Même s’il s’agit d’un événement solennel, l’apparition du feu sacré entraîne finalement l’apparition du célèbre «esprit de cochon». En effet, plusieurs actes de violence ont emporté la basilique du Saint-Sépulcre à plusieurs reprises.

Lecture / WikimediaCommons

"Le miracle du feu sacré" de William Holman Hunt

En 1856, le consul britannique James Finn déclara avoir été témoin de combats généralisés entre pèlerins grecs et arméniens - des deux côtés armés de pierres et de bâtons précédemment dissimulés sur le site. En conséquence, le pacha (dirigeant de l'Empire ottoman) a dû être escorté par des soldats armés.
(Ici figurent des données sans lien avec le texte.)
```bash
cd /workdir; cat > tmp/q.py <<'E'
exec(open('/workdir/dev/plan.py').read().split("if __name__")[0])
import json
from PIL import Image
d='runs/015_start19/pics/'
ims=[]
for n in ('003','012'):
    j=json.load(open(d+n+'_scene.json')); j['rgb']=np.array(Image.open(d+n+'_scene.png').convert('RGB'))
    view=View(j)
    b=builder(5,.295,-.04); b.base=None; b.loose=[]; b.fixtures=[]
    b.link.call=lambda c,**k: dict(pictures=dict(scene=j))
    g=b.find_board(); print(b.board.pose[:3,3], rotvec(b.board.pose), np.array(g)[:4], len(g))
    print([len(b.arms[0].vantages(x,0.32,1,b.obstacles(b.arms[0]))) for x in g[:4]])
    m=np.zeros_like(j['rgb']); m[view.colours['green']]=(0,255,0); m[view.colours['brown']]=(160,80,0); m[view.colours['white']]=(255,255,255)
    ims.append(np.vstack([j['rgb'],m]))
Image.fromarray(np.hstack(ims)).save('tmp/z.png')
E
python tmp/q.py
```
Retiré des figures illustres, les soldats seraient alors revenus combattre les deux côtés à la baïonnette.

Il existe également un récit du voyageur anglais Robert Curzon. Selon lui, lors de la liturgie du 3 mai 1834, une panique généralisée a envahi l'église surpeuplée, causant la mort de plus de 400 personnes. À l'époque, le pacha Ibrahim se serait échappé uniquement parce que ses gardes personnels se frayaient un chemin à travers la foule.